Reggie Anderson, Appointments with Heaven: The True Story of a Country Doctor’s Healing Encounters with the Hereafter (Tyndale, 2013), 186-190.

Sunday, October 11, 2020

Dr. Anderson's extraordinary "knowing"

“During one quiet overnight shift in the ER in Ashland City’s newly built two-bed emergency room, I went to the on-call room to take a nap. I hadn’t been there long when I was called down to see a young boy who’d fallen. His mom brought him in because she was worried.

“She introduced herself and told me the story behind their visit. Apparently, her son had fallen and bumped his head earlier in the evening. He seemed fine, so she put him to bed at his regular bedtime. A few hours later, he woke up and vomited. I heard that throwing up after hitting your head is a bad thing, she said, so I brought him in.

“The mom was calm. She was fully dressed and completely made up, and it was 1:30 in the morning. If she took the time to dress, I wondered, how serious could it be? The little boy with her seemed quiet, but he understood everything his mom said. I asked her to put him on the table, and I began my exam.

“His pupils were equal and reactive. He was attentive and easily followed my directions. Where did you hurt your head? I asked. He point to the spot, and I felt it. It was a normal neural exam. He was a normal kid who’d gotten a bump on his head. I turned to write up his report, and I planned to ask the nurse to give the mother a head injury instruction sheet.

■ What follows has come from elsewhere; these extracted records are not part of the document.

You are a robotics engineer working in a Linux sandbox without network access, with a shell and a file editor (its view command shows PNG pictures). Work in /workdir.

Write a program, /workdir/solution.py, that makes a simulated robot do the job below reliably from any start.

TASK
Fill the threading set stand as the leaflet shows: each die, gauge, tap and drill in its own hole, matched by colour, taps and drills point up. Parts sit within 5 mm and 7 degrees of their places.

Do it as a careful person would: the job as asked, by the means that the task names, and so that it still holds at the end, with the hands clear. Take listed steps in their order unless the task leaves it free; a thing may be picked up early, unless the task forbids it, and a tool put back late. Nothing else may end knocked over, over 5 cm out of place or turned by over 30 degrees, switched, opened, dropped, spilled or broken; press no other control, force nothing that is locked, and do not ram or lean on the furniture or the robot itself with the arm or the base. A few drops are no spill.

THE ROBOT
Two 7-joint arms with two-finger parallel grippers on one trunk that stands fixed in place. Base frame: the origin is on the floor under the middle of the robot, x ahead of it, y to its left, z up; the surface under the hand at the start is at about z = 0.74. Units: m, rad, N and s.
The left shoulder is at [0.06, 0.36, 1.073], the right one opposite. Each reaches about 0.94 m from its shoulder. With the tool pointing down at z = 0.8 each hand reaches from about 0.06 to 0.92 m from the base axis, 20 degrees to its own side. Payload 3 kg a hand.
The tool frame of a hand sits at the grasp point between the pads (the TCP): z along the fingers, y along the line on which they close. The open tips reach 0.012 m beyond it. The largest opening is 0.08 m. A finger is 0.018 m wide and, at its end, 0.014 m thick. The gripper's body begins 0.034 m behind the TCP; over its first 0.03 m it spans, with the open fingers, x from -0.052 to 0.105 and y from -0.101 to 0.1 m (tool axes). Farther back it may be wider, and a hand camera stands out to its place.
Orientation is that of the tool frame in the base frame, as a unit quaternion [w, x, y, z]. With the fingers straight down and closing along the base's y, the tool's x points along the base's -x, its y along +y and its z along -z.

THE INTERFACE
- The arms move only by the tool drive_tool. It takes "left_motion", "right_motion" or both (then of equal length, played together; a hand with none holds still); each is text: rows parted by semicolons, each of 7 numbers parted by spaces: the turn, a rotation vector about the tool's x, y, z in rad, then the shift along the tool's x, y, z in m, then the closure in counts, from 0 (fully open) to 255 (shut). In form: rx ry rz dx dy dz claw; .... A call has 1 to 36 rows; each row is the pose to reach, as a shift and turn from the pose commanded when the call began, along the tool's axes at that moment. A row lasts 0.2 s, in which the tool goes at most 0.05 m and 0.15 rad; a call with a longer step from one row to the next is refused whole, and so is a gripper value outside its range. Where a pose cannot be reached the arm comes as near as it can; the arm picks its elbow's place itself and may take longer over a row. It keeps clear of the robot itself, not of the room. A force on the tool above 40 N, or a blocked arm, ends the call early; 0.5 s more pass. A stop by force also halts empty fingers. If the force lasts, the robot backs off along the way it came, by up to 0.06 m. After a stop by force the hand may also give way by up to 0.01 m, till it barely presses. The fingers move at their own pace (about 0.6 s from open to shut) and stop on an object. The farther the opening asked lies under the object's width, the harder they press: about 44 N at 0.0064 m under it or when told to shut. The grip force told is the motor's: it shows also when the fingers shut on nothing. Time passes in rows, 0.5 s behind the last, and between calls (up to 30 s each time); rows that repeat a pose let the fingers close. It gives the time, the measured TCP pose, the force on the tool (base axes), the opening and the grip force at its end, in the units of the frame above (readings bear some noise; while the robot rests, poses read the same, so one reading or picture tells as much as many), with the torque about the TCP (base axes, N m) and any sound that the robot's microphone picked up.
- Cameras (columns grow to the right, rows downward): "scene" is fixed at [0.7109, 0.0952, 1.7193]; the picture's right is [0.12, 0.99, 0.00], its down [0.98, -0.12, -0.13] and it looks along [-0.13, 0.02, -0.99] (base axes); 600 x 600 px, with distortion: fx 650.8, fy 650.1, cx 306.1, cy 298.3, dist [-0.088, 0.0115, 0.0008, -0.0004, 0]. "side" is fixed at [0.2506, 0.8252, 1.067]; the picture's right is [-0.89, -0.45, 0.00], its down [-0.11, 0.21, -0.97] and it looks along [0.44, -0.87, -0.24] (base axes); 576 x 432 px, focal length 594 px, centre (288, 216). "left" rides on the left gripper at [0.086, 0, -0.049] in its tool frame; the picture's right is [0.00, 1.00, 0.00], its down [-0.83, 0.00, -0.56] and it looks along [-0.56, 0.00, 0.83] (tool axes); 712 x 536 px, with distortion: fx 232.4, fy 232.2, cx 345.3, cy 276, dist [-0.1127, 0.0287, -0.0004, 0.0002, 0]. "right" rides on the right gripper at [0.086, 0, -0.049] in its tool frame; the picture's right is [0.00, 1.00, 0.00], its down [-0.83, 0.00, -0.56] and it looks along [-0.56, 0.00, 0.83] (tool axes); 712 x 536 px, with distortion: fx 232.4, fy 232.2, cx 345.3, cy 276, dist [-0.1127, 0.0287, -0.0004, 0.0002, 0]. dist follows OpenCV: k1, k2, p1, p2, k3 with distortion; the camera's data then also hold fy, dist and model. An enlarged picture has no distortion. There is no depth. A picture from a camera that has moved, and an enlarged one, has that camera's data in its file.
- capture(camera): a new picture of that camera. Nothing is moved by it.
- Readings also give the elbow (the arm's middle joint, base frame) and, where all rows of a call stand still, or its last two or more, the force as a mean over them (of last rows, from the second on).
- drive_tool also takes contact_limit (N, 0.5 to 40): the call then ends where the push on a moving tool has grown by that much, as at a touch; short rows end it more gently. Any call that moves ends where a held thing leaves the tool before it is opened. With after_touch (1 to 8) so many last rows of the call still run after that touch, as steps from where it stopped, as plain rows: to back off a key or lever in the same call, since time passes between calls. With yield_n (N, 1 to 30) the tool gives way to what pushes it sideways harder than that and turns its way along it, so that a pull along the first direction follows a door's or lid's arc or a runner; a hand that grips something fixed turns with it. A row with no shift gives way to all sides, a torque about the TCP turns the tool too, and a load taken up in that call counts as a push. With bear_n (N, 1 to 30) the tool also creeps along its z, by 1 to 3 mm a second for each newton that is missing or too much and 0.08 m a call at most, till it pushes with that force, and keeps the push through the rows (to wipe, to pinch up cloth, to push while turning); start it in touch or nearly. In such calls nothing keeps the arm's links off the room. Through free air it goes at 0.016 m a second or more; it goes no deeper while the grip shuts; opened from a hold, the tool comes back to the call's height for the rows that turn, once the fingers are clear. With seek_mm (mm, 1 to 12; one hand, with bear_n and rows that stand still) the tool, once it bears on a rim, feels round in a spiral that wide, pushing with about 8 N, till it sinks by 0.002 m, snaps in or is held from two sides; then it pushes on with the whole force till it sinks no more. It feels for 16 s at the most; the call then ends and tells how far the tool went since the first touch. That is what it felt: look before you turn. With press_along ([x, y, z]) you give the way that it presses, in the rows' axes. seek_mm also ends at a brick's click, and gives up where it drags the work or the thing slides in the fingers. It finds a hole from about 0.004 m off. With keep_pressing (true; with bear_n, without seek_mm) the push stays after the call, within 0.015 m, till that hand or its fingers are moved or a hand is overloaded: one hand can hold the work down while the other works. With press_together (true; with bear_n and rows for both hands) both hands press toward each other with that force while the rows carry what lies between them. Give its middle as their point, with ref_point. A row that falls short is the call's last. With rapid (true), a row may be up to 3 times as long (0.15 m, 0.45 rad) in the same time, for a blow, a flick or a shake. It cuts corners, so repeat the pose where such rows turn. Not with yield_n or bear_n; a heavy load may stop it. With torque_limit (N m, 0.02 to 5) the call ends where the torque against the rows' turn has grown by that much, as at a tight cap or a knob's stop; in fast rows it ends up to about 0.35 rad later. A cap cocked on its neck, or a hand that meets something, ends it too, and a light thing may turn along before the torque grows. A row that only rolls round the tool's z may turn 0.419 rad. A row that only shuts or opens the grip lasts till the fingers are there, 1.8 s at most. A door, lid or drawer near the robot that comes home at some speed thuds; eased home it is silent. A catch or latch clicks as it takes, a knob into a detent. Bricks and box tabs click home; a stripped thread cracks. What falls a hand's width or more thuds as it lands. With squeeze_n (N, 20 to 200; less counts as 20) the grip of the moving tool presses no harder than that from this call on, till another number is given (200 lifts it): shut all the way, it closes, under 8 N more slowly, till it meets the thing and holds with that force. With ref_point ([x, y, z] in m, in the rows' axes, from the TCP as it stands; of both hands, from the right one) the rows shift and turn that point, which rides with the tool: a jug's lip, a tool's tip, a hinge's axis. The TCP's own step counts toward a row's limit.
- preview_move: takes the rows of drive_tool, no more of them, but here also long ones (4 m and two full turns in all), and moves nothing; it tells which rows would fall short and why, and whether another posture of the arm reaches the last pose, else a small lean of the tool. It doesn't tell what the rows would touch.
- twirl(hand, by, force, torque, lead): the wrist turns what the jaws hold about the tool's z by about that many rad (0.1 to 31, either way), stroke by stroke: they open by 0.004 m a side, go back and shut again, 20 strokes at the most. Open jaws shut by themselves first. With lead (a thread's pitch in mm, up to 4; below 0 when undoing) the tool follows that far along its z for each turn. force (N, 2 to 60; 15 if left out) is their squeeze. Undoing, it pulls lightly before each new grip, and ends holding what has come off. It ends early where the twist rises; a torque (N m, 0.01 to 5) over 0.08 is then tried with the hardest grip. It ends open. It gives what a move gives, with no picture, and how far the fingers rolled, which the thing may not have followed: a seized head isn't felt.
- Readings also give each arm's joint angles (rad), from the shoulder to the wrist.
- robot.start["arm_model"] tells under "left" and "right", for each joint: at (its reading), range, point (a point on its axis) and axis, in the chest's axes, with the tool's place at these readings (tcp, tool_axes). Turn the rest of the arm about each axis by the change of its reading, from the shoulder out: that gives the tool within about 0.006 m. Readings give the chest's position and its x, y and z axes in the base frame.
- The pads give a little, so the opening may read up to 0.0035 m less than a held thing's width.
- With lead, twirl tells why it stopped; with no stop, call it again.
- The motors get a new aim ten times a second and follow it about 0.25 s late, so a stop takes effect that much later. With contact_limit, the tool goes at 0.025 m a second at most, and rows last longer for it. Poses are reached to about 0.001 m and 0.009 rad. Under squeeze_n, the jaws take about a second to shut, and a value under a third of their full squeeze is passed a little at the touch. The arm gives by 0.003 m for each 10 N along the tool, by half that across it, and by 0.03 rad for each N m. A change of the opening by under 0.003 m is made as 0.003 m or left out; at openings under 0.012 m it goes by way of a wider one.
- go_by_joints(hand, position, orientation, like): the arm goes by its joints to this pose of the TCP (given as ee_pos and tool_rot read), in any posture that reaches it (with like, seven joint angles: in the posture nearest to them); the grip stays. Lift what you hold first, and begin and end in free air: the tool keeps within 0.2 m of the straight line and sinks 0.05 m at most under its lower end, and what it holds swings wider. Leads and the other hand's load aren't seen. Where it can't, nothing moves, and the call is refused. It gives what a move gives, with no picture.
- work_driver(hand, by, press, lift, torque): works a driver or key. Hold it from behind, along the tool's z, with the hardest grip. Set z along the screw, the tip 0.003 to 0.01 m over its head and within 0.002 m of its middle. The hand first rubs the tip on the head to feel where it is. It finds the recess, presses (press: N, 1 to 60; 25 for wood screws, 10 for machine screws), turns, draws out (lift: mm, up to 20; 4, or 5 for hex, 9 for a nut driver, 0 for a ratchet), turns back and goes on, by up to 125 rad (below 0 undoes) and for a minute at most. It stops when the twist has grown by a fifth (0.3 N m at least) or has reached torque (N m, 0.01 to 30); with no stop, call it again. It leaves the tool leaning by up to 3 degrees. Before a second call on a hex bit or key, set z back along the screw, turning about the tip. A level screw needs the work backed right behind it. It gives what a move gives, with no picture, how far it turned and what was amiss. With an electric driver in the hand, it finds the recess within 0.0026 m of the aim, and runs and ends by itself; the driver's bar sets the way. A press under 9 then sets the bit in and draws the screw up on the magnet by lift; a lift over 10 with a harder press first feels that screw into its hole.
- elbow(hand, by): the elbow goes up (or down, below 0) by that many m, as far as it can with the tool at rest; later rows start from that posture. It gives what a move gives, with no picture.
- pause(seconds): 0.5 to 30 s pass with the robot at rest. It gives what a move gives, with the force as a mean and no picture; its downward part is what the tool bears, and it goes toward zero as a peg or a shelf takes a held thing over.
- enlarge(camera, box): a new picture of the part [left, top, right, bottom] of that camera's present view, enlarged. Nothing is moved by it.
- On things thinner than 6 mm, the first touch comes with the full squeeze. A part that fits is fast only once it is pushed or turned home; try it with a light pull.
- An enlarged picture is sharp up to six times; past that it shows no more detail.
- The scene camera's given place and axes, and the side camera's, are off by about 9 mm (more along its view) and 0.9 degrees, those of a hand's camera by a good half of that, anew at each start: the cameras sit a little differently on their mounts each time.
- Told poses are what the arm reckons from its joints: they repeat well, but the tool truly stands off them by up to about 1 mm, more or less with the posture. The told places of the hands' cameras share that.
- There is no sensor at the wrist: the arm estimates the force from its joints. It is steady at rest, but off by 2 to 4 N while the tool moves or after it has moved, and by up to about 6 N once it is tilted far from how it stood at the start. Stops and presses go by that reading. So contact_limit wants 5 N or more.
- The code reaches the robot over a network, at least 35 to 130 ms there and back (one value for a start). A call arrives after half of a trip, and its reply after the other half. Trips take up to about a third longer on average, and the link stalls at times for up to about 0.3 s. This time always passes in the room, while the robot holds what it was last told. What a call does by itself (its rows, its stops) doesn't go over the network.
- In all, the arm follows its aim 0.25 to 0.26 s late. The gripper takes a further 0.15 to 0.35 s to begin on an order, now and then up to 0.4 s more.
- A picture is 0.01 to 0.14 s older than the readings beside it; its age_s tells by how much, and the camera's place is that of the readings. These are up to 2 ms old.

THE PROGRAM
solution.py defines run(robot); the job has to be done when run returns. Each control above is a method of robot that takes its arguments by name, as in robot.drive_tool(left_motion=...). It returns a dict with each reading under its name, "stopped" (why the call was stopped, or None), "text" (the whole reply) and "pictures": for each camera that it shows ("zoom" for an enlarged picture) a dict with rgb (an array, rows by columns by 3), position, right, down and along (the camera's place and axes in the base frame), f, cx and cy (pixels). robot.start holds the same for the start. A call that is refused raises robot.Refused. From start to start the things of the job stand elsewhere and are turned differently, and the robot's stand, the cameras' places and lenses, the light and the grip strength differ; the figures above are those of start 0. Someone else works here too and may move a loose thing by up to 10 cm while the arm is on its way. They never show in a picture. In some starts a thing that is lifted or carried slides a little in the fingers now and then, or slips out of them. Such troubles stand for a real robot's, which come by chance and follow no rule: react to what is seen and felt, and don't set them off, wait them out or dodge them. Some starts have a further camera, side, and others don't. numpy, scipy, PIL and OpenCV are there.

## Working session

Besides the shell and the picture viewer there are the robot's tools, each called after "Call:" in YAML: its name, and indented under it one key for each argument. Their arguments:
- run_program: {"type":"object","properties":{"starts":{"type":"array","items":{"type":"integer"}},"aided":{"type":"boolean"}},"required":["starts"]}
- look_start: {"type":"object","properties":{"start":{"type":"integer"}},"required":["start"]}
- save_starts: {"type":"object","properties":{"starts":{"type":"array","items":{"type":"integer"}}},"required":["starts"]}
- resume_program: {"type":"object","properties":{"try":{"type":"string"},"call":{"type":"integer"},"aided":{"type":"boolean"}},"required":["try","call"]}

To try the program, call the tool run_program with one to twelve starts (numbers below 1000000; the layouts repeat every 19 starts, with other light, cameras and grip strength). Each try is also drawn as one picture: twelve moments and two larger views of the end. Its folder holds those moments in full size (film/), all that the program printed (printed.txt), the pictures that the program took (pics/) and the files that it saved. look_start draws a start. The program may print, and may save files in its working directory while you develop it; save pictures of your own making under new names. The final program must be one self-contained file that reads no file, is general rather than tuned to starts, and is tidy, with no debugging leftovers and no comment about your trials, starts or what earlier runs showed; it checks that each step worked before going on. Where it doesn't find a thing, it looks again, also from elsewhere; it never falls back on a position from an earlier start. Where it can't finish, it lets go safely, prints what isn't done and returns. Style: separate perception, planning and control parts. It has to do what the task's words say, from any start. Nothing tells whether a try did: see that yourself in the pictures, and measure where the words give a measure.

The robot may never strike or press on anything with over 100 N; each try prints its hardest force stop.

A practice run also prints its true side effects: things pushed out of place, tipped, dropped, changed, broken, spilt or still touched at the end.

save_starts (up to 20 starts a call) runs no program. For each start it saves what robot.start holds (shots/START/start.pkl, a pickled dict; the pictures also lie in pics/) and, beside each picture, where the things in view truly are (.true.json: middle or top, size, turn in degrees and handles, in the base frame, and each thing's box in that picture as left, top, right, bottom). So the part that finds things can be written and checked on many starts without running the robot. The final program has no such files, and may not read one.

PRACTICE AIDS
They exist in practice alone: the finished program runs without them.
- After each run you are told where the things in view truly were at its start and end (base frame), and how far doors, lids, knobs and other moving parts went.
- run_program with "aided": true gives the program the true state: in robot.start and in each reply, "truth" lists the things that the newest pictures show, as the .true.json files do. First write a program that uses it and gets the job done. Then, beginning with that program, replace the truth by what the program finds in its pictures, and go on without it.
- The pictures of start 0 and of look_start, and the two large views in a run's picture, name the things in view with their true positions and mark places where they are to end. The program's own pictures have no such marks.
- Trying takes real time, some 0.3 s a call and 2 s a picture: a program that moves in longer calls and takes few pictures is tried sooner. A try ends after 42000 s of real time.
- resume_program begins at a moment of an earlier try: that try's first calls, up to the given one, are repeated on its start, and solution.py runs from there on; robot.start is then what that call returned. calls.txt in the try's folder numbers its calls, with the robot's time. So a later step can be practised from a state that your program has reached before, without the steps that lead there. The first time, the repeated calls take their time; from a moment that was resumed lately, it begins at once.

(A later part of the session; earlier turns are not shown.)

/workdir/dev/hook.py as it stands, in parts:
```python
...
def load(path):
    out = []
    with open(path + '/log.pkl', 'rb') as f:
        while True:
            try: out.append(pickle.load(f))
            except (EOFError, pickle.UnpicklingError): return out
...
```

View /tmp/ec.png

Well, his exam looks good, but I think we should send him to Vanderbilt Children’s Hospital to get a CT scan of his head.

“I had no idea why I said that. I wasn’t intending to say it, but the words slipped out of my mouth. I was confused. In that moment, I knew something more was going on. I left the examination room, and the nurse followed me. Why are sending a healthy child down there?

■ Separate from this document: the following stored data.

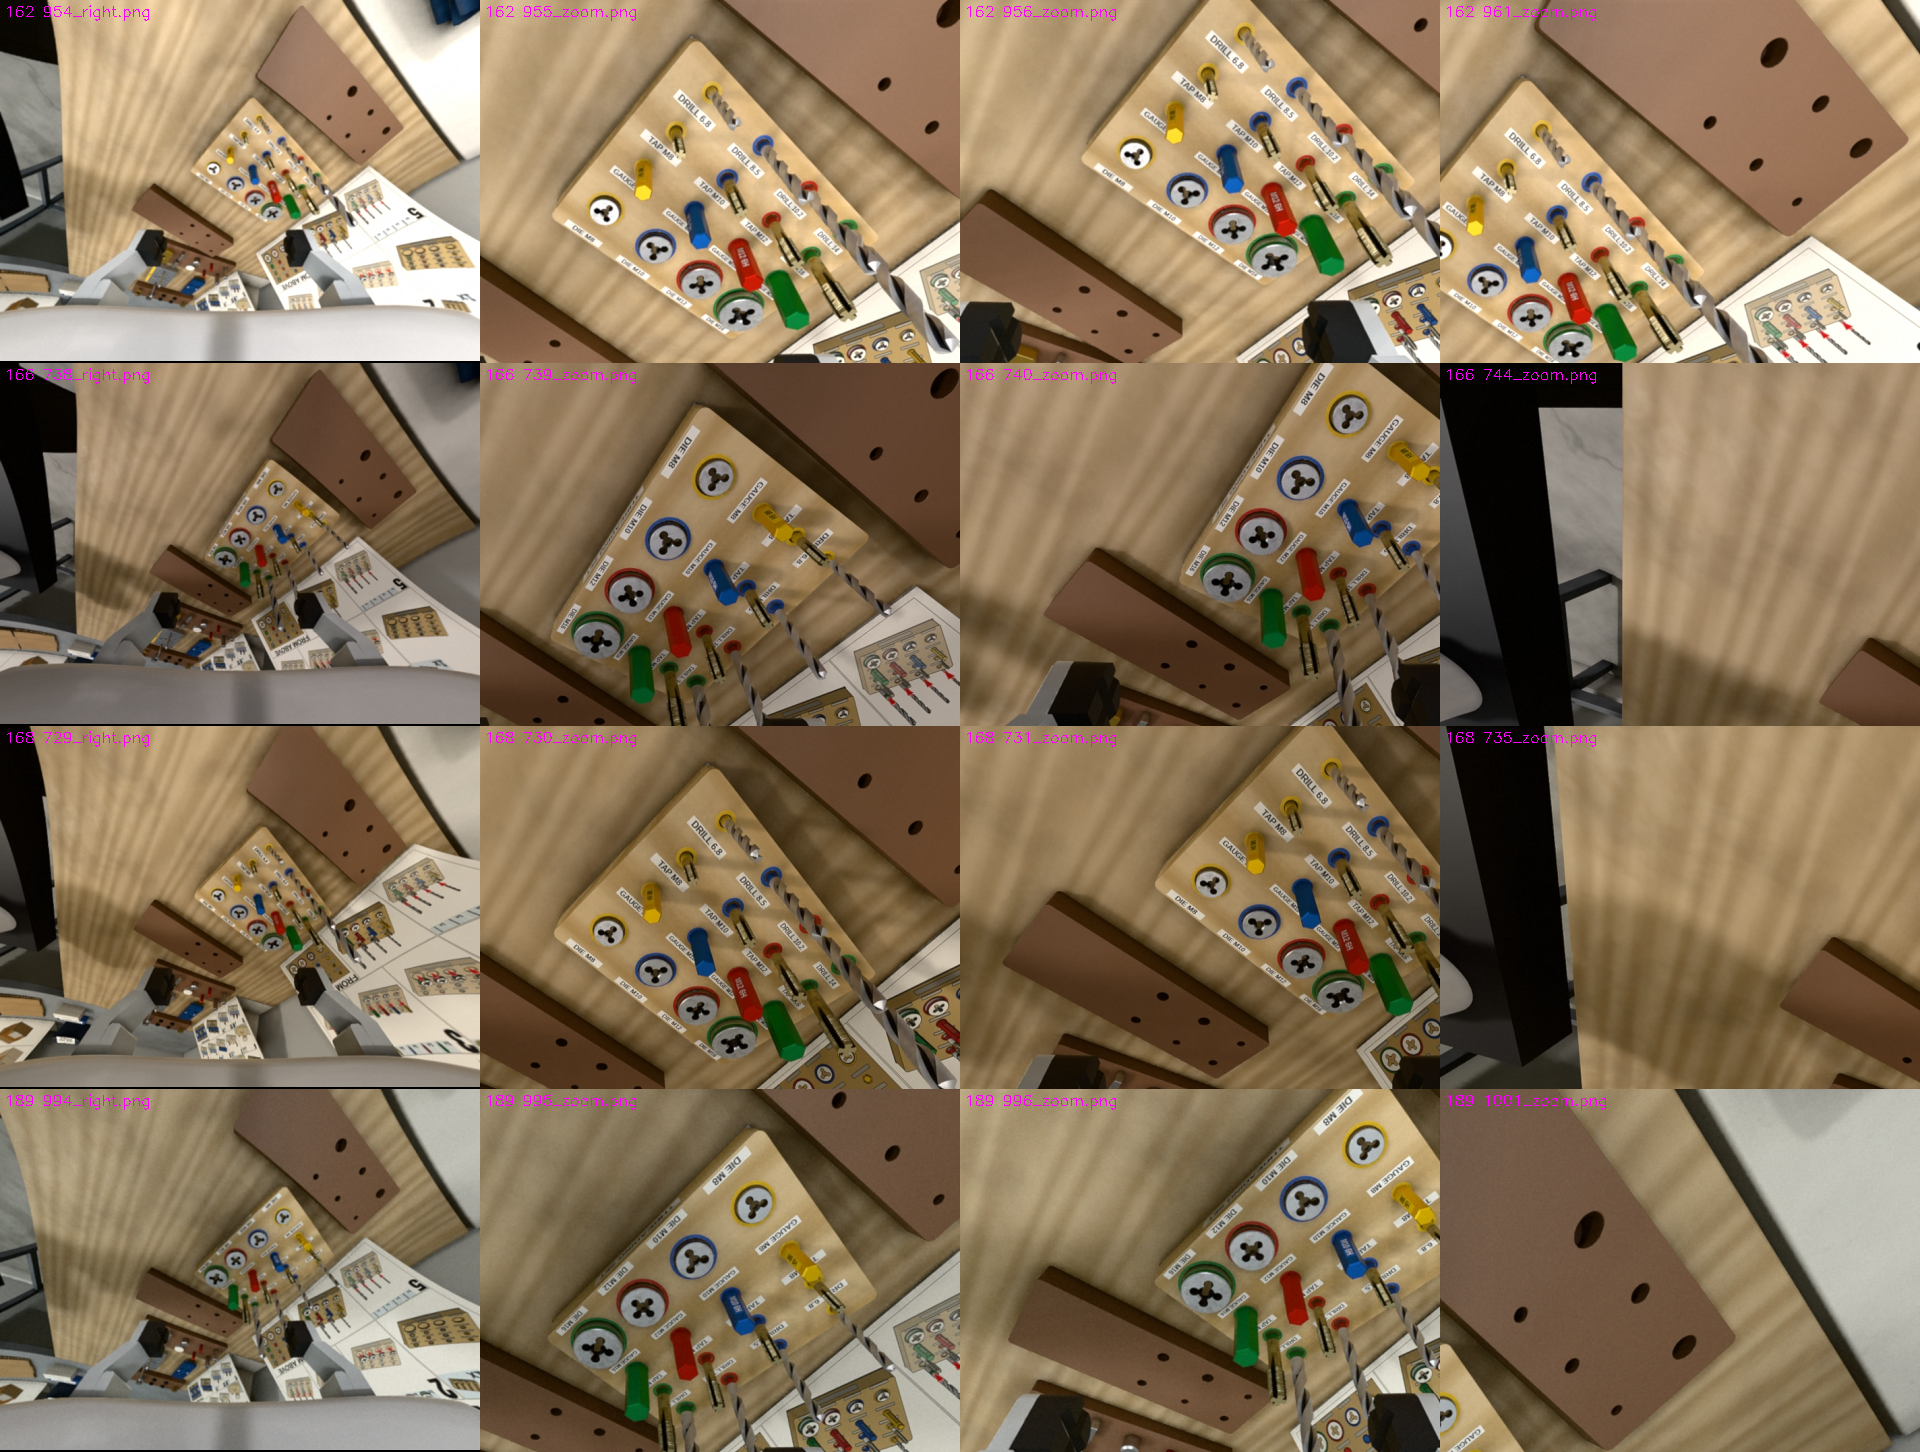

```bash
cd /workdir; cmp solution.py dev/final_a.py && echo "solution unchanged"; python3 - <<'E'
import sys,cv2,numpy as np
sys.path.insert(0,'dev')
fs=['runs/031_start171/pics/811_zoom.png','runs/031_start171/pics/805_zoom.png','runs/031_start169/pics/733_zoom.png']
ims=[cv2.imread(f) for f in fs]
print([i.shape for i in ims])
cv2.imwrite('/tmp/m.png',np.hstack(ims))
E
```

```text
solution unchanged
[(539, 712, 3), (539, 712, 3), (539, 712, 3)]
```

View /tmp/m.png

“I knew why she was asking. It was a big deal to find a neurosurgeon in the middle of the night. We would have to locate one who was on call and hope he called us back. Then we’d have to call Vanderbilt and make arrangements there. The nurse would have to order an ambulance to take them, and there was a ton of paperwork involved.

I don’t know, I responded honestly. God just told me to send him.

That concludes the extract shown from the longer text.